What’s With All the UFO Sightings?

(TheLastPatriotNews.com) – A surge of UFO sightings over North America, which has emerged after the US Air Force recently shot down a Chinese spy balloon and three other objects, is explained by the media hype on the matter, according to a report.

The spate of UFO spotting cases in recent days has led some to wonder whether the planet may be getting invaded by aliens, although the reality is far more mundane, The New York Post writes.

It quotes experts as saying that thousands of objects typically float in the skies, but now they are making an impression on more people due to the publicizing of the recent sightings.

“At any given moment, thousands of balloons” float in the air, Paul Fetkowitz, president of Florida-based high-altitude balloon maker Kaymont Consolidated Industries, told The New York Times.

He noted that those flying objects would typically be sent aloft by the US military, government, and private entities.

“For years, you didn’t hear anything about balloons. Now, we’re on the lookout for any kind of flying object,” commented Terry Deshler, a University of Wyoming professor of atmospheric science.

The US government is confident that a Chinese surveillance airship was the first of the four objects shot down recently.

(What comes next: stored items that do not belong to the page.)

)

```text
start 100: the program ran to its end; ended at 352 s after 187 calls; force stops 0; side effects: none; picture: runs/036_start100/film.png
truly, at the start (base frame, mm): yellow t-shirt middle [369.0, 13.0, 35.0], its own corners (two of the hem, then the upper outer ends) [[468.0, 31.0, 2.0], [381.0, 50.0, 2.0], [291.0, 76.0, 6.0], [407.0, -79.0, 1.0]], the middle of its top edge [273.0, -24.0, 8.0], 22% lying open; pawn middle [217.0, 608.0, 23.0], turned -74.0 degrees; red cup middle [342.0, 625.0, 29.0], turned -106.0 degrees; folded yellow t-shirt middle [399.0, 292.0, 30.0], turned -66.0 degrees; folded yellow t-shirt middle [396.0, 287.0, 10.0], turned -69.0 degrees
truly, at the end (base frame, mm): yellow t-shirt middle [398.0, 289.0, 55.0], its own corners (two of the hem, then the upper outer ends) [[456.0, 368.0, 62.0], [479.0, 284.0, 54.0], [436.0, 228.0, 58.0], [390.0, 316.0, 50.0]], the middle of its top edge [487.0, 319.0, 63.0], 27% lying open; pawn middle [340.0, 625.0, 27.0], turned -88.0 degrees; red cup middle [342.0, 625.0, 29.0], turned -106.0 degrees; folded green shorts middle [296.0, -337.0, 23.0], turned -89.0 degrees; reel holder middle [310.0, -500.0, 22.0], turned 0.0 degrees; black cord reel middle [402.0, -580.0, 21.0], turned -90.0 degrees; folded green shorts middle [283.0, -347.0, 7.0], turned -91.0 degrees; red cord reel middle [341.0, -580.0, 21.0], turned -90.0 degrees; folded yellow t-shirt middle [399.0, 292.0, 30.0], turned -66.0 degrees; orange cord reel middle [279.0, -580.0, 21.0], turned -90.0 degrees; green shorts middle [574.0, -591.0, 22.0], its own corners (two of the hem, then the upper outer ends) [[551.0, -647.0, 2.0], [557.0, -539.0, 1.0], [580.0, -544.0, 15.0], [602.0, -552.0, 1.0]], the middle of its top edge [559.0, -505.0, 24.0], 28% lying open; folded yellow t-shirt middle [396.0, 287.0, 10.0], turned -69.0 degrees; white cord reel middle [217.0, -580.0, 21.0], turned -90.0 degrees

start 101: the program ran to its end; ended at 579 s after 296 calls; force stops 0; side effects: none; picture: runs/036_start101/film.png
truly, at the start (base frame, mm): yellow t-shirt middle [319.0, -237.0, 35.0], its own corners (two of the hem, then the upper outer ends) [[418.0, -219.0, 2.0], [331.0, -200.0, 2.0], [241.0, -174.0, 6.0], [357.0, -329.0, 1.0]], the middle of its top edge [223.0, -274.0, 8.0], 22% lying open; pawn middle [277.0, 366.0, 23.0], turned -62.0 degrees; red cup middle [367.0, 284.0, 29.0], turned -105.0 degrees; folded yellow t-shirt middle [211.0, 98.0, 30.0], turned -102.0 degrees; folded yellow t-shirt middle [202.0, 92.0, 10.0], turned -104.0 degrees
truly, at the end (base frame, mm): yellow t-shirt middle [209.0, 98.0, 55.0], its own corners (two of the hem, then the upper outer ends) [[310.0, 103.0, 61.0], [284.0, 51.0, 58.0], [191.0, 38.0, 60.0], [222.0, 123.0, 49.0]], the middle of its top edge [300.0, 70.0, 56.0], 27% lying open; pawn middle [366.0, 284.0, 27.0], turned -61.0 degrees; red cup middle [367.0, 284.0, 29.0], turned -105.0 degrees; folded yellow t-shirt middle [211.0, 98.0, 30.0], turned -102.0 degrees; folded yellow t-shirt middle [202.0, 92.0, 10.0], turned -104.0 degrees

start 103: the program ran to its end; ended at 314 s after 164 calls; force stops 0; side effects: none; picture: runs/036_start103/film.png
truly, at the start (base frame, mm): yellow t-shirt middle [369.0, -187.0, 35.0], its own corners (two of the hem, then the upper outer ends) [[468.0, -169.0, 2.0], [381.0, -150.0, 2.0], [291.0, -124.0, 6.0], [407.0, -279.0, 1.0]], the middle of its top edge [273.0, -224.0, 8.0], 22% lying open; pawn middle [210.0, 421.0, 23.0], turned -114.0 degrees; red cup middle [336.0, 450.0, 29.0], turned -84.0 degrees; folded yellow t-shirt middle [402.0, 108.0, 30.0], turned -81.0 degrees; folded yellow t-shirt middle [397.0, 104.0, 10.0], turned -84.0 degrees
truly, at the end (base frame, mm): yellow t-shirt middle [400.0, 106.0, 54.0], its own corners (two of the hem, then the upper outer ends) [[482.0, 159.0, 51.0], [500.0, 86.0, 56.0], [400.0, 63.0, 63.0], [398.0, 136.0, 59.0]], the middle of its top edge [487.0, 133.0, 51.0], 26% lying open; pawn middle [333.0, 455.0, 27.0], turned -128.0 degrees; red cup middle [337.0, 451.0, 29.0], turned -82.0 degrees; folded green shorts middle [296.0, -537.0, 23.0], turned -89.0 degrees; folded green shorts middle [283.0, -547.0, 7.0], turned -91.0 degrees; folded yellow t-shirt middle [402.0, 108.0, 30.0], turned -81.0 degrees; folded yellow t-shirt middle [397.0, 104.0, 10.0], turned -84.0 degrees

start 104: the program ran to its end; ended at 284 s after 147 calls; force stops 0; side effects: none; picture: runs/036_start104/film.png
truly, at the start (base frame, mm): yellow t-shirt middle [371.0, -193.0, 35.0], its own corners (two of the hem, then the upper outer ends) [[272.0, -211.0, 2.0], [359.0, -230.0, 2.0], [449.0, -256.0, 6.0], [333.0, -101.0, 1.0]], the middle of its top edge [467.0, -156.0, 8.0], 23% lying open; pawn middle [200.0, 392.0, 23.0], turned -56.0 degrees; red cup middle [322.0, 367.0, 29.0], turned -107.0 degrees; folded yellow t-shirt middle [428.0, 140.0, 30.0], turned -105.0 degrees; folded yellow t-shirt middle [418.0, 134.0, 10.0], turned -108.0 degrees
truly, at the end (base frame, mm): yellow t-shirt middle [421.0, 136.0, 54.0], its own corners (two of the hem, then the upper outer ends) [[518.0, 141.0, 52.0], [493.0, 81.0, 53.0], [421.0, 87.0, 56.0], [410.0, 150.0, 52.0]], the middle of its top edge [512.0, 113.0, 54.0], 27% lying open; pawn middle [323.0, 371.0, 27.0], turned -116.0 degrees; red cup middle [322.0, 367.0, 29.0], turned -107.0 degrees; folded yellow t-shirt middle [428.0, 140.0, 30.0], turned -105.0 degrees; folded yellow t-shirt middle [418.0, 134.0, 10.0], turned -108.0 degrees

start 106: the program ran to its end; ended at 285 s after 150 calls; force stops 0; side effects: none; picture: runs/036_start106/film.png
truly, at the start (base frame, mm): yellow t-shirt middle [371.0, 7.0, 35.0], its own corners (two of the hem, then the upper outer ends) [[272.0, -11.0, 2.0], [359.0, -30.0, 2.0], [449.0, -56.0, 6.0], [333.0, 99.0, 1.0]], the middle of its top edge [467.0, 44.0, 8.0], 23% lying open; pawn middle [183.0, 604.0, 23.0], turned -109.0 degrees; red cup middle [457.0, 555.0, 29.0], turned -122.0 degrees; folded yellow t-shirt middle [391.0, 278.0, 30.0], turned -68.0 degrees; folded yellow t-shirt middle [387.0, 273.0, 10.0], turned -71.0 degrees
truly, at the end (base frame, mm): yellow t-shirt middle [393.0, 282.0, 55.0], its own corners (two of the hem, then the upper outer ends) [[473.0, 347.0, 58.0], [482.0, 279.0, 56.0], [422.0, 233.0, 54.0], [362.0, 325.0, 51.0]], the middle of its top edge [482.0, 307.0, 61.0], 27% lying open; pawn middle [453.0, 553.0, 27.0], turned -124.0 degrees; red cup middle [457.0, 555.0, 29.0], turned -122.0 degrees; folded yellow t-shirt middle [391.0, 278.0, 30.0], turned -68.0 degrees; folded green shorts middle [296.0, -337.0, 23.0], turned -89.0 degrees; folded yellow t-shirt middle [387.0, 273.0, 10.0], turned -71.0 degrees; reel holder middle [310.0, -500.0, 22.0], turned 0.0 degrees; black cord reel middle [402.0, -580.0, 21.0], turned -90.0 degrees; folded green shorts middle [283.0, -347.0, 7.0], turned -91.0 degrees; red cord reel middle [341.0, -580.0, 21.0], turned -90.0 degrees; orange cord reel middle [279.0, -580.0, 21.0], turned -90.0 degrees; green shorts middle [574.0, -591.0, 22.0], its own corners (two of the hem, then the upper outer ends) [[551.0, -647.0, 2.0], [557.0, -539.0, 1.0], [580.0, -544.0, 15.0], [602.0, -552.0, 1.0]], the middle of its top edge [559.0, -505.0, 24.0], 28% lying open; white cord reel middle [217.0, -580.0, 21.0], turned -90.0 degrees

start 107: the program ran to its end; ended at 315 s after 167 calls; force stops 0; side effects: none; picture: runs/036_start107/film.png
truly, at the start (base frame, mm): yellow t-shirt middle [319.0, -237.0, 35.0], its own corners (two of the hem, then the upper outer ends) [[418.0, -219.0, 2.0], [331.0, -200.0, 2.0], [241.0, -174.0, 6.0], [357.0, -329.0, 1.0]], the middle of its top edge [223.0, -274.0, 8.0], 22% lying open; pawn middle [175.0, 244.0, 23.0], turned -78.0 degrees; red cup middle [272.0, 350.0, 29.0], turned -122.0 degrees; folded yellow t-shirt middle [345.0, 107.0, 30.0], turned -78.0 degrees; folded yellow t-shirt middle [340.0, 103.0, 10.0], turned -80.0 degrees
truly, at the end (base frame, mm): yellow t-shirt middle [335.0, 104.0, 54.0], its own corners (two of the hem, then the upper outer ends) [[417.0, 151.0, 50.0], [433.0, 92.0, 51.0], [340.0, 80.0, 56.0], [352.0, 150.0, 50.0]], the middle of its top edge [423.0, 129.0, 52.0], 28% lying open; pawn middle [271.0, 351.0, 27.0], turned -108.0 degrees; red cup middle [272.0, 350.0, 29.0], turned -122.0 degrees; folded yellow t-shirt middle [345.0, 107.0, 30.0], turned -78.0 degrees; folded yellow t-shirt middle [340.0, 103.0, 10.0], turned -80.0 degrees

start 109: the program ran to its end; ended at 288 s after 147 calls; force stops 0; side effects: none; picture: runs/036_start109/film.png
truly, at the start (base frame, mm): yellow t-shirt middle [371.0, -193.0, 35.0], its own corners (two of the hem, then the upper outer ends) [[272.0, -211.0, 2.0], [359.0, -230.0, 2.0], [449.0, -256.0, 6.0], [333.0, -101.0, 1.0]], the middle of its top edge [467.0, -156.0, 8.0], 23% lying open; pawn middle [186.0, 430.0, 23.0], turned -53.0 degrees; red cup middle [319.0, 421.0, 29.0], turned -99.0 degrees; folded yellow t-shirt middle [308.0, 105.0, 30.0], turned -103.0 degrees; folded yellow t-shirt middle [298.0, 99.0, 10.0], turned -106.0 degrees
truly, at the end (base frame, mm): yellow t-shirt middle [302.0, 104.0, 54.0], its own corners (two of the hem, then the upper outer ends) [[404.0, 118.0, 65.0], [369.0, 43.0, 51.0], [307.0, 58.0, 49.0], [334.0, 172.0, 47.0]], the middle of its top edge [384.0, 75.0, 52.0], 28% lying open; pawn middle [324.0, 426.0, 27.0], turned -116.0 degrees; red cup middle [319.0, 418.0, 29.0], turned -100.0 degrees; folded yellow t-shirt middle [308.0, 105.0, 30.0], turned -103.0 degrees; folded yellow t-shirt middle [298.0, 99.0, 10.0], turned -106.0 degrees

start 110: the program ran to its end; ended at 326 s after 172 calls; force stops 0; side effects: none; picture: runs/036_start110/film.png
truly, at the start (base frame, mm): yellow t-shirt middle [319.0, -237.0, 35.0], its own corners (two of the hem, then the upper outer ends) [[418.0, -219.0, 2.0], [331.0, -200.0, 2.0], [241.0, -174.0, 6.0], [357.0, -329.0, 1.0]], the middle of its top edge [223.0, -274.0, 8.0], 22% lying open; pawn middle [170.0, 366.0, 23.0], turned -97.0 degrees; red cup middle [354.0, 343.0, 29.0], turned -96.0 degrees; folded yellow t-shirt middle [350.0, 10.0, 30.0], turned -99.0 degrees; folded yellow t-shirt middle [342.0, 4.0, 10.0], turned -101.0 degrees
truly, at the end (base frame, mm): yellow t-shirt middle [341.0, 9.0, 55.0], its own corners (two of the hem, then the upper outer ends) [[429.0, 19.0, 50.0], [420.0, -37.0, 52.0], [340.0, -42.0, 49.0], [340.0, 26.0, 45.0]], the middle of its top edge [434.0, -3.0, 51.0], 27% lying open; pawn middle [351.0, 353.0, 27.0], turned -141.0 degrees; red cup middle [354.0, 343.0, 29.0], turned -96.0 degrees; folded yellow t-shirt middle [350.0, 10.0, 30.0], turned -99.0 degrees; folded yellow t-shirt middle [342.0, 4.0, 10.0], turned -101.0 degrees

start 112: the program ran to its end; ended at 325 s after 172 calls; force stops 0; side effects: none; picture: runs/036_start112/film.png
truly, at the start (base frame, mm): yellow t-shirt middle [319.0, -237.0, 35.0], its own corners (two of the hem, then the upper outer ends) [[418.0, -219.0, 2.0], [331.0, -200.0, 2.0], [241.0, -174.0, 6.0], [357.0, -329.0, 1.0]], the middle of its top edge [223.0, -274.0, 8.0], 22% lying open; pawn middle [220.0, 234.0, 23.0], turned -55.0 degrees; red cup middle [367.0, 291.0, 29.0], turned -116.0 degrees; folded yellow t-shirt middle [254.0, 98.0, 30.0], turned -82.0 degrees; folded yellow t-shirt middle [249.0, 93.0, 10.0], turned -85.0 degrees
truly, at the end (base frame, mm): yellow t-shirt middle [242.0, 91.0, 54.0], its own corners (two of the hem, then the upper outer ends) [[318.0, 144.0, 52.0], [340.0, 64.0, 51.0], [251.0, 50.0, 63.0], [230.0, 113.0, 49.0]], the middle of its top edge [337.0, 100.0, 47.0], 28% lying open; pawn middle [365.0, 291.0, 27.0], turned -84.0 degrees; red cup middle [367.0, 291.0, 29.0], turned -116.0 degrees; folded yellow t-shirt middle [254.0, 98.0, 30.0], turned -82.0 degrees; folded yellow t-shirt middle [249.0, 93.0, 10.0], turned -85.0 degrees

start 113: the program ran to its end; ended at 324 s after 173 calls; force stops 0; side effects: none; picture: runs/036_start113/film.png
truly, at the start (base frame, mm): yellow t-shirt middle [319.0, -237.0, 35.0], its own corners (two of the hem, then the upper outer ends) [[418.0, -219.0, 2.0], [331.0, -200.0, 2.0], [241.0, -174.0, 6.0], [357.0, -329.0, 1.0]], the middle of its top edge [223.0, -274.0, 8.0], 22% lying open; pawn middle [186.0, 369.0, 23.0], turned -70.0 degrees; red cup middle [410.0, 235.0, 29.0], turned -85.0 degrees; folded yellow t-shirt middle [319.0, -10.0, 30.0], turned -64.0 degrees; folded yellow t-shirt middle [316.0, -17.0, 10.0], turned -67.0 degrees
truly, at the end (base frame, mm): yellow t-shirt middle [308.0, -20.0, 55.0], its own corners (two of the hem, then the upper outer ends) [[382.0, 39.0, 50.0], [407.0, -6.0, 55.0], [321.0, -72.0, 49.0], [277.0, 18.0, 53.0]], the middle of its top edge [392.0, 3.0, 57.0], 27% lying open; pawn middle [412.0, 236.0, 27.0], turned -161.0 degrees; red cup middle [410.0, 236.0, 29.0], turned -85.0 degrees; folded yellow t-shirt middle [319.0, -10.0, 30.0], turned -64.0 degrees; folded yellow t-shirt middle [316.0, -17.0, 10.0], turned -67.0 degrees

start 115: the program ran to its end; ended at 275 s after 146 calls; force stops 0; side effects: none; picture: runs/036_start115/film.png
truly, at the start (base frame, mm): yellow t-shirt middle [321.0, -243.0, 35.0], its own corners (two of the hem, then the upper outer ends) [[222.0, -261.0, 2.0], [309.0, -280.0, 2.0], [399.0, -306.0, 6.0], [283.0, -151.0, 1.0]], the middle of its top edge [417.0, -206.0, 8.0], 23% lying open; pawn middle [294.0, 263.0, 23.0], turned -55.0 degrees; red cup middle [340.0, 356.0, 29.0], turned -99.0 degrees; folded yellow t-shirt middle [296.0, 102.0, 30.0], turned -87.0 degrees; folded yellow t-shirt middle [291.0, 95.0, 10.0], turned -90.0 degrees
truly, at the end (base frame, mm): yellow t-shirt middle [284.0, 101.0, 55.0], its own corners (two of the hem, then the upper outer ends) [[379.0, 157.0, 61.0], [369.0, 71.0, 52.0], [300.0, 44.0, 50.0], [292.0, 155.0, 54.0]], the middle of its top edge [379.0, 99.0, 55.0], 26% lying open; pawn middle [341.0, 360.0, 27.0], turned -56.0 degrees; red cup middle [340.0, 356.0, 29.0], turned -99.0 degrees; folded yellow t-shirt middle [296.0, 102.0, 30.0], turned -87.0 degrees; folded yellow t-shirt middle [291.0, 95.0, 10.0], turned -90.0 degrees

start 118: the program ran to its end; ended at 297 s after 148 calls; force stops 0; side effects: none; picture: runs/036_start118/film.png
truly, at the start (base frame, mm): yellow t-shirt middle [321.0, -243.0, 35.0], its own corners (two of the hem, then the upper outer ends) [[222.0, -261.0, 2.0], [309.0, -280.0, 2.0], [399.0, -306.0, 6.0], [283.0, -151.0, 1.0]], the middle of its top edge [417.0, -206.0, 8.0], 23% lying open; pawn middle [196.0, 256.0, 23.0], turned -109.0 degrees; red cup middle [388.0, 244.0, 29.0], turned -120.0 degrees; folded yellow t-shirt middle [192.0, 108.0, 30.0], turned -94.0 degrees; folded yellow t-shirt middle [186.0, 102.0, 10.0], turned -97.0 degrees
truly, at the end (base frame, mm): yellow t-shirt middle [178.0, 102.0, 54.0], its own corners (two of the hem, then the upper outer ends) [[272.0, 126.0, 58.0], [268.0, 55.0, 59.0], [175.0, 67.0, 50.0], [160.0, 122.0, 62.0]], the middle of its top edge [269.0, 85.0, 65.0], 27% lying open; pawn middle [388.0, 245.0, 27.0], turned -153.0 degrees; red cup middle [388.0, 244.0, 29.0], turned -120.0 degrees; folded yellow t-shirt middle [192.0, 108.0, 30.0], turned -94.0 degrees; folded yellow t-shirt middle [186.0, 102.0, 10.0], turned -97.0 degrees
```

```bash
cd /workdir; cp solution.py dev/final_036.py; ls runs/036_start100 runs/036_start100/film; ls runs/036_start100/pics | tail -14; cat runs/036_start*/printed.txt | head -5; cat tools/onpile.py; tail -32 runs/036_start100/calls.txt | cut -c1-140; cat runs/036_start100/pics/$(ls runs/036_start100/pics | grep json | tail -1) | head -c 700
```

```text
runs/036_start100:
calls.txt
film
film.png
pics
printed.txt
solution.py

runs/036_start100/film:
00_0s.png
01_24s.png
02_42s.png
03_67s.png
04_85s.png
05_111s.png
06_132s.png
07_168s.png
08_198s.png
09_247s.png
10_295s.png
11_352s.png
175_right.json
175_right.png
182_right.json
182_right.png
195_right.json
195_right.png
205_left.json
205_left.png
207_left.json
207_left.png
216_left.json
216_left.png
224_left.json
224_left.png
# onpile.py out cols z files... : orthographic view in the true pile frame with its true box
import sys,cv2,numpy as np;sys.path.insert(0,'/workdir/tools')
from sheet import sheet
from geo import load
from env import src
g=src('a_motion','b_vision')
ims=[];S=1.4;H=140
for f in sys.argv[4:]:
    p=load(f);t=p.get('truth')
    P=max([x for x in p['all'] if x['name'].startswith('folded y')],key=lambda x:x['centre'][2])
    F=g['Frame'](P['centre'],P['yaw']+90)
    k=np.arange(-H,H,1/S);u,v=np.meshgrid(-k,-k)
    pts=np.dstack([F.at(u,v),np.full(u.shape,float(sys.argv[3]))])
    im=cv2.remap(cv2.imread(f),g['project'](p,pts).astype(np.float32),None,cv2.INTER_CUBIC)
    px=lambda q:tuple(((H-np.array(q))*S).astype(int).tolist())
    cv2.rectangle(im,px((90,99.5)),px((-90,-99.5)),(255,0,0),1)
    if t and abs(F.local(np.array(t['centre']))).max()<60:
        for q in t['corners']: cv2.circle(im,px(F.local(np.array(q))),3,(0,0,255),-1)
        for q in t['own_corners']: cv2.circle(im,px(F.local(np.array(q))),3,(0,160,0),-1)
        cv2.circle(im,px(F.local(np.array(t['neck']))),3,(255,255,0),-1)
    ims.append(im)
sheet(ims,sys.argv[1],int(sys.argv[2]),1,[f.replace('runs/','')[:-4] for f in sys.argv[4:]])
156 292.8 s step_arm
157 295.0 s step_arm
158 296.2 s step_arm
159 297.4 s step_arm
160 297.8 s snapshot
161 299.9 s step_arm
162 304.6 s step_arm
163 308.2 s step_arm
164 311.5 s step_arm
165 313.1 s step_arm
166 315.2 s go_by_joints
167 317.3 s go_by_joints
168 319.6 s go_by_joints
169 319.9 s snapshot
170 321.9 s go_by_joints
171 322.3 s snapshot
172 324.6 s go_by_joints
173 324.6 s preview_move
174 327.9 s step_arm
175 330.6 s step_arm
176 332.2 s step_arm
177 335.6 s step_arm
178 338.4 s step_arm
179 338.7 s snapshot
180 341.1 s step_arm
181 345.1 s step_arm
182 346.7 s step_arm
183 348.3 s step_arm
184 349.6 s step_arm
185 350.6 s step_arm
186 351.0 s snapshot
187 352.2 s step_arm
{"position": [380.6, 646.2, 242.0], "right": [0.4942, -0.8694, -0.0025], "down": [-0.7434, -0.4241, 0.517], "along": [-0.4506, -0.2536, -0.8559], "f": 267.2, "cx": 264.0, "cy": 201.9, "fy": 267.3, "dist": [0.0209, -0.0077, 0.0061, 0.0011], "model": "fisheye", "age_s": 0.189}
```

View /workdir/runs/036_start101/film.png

However, the other three objects – downed over Alaska, Canada’s Yukon territory, and Lake Huron, respectively – have not been connected with China, other foreign countries, or extraterrestrials.

That is despite the fact that on Sunday, US Air Force Gen. Glen VanHerck, who heads both NORAD (the North American Aerospace Defense Command) and NORTHCOM (the Northern Command), sensationally said he wouldn’t rule out any possibility about the objects’ origins, including alien life.

After the incident with the Chinese spy balloon, the US authorities have taken to enhancing America’s radars and atmospheric trackers for better airspace monitoring. However, according to experts, this could lead to many false alarms.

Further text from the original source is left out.